Os dados foram produzidos nos meses de fevereiro, setembro e outubro de 2010,
com aplicação das técnicas de entrevistas individuais, seguindo um roteiro
semiestruturado compostos de duas partes. Na primeira, constam perguntas sobre
o perfil sócio demográfico dos sujeitos, que se impõe ao referencial teórico-
conceitual adotado, pois se faz necessário traçar as condições de produção das
ideias e concepções dos sujeitos uma vez que estas se assentam nas marcas de
pertença e de suas identidades socioculturais. Na segunda parte, constam
perguntas abertas nas quais os sujeitos foram solicitados a produzirem um
discurso sobre as suas práticas no intuito de fazer emergir seus saberes e
vivências sobre a humanização, a partir de cenas concretas de cuidado dos quais
participaram.
Para a análise do material utilizaram-se técnicas de análise de duas naturezas:
quantitativa, com aplicação de recursos da estatística simples e percentual aos
dados oriundos da primeira parte do instrumento; e qualitativa, com aplicação
dos recursos das técnicas de análise temática de conteúdo(9), aos dados
oriundos das questões abertas.
Em atendimento à Resolução nº 196/96 do Conselho Nacional de Saúde, o projeto
de pesquisa foi aprovado no Comitê de Ética e Pesquisa da Escola de Enfermagem
Anna Nery, da Universidade Federal do Rio de Janeiro, protocolo nº098/2009. O
Termo de Consentimento foi assinado por todos os sujeitos. A identificação dos
sujeitos foi alfanumérica, cuja letra P significa profissionais, U significa
usuário, a letra M significa masculino e a letra F feminino, seguidos de
números arábicos que indicam a idade dos sujeitos, com hífen separando o número
indicativo da sequência de realização da entrevista.
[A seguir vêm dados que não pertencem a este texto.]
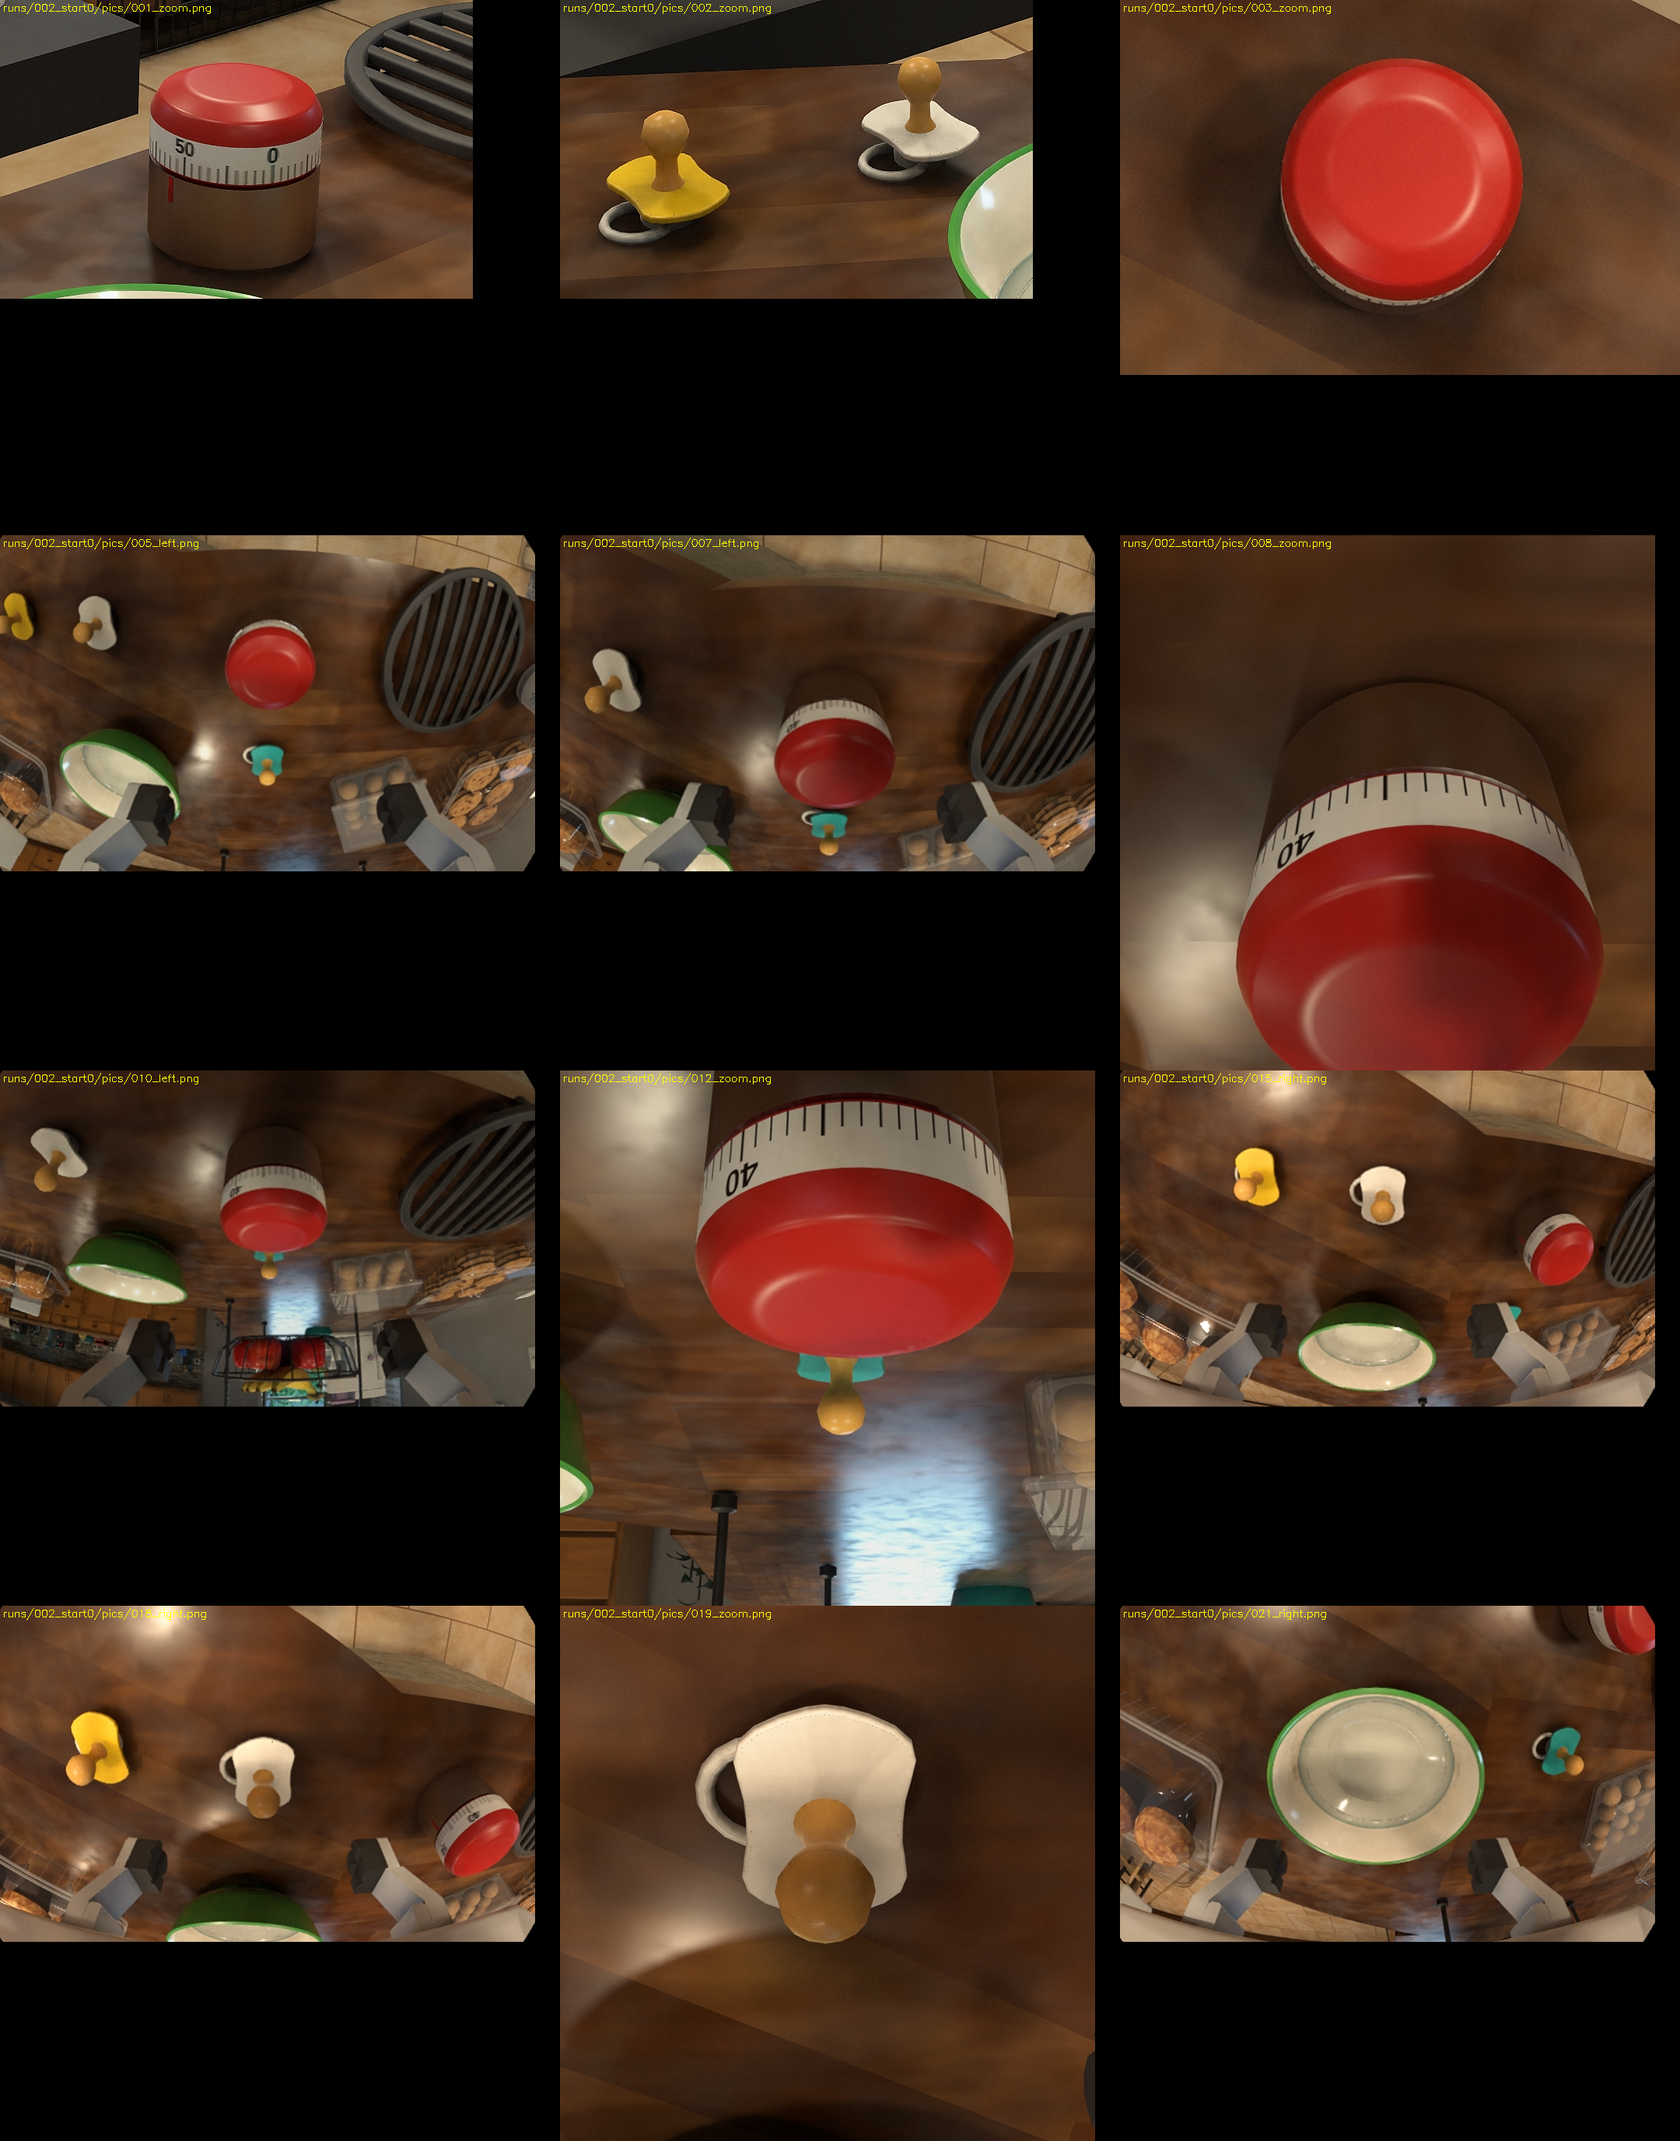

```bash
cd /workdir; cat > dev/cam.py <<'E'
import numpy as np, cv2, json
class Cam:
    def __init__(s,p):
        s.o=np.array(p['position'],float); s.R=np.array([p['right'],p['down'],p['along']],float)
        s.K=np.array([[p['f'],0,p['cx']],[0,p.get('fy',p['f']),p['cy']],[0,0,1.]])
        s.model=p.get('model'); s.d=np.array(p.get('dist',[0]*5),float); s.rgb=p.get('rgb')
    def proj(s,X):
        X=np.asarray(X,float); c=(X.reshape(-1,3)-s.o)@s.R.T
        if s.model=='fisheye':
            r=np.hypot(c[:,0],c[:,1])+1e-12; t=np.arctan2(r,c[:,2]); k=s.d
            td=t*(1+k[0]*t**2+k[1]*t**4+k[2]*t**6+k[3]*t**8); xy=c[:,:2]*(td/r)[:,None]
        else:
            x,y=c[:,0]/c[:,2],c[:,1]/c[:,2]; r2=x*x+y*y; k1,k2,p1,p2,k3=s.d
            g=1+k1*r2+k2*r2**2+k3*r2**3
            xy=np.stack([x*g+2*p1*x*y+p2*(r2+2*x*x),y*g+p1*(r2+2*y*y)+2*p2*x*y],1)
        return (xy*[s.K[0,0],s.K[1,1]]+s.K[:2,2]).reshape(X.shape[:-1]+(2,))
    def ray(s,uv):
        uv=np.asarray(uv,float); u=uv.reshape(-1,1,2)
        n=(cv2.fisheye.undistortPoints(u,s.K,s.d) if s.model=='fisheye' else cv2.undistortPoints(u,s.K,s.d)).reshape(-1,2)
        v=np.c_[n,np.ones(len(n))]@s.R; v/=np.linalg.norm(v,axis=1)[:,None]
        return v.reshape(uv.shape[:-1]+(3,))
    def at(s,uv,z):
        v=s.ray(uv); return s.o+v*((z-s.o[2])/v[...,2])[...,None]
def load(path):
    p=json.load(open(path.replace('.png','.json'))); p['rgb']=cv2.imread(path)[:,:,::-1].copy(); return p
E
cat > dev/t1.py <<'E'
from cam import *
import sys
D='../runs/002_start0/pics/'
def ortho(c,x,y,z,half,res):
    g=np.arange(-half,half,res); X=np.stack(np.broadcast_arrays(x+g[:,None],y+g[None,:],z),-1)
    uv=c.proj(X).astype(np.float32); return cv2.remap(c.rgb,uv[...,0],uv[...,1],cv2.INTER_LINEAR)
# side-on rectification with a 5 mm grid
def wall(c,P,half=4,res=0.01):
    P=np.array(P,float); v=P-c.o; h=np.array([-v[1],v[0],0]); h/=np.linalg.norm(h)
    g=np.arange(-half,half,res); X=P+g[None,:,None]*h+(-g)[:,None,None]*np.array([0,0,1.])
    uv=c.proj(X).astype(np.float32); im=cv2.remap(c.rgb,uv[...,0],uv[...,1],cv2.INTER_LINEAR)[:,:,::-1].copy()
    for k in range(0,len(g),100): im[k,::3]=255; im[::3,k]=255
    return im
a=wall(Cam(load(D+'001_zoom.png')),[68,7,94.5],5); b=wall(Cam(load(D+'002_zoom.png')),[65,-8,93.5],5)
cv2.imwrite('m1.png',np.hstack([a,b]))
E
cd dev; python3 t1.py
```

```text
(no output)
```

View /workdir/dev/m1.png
APRESENTAÇÃO E DISCUSSÃO DOS RESULTADOS
A. Características gerais dos sujeitos
Dos 27 sujeitos que participaram dessa pesquisa, 19 eram do sexo feminino e 08
do sexo masculino. De acordo com o gráfico_1, a idade dos profissionais variou
de 21 a 64 anos, concentrando-se na faixa de 43 a 53 anos. A dos usuários
variou entre 21 e 65 anos ou mais, concentrando-se na faixa de 43 a 64 anos de
idade.
![](/img/revistas/reben/v66n4/a15gra01.jpg)
Na totalidade, a nacionalidade é brasileira, e tanto profissionais quanto
usuários eram oriundos da região sudeste e nordeste do Brasil, com a maioria se
concentrando no Rio de Janeiro (70%). O estado civil caracterizou-se em sua
maioria à situação de casado (48,14%), seguido de solteiro (33,33%), separado
ou divorciado (3,71% cada) e viúvo (11,11%). Do total de sujeitos, 13
declararam-se católicos, quatro declaram ser espíritas; sete indivíduos
declararam ser evangélicos, um é Testemunha de Jeová e dois não têm religião.
A renda familiar dos profissionais compreende desde dois até vinte salários
mínimos. Dos 12 profissionais, oito têm casa própria e carro. O tempo de
formação desses sujeitos correspondeu desde um a 12 anos de formação. O perfil
econômico dos usuários caracterizou-se, em sua maioria, pela renda familiar
entre um e dois salários mínimos (40%) e pela moradia ser própria (73,34%).
B. Categorias temáticas
Sobre os dados oriundos da análise temática de conteúdo, os elementos
constitutivos das representações dos sujeitos sobre a humanização se
organizaram em torno de três categorias: 1) Relação profissional/usuário como
elemento para humanização da assistência; 2) Qualidade no atendimento e
expressões humanizantes: recursos humanos/materiais e a instituição; 3) O
cuidado como elemento inerente à humanização da assistência.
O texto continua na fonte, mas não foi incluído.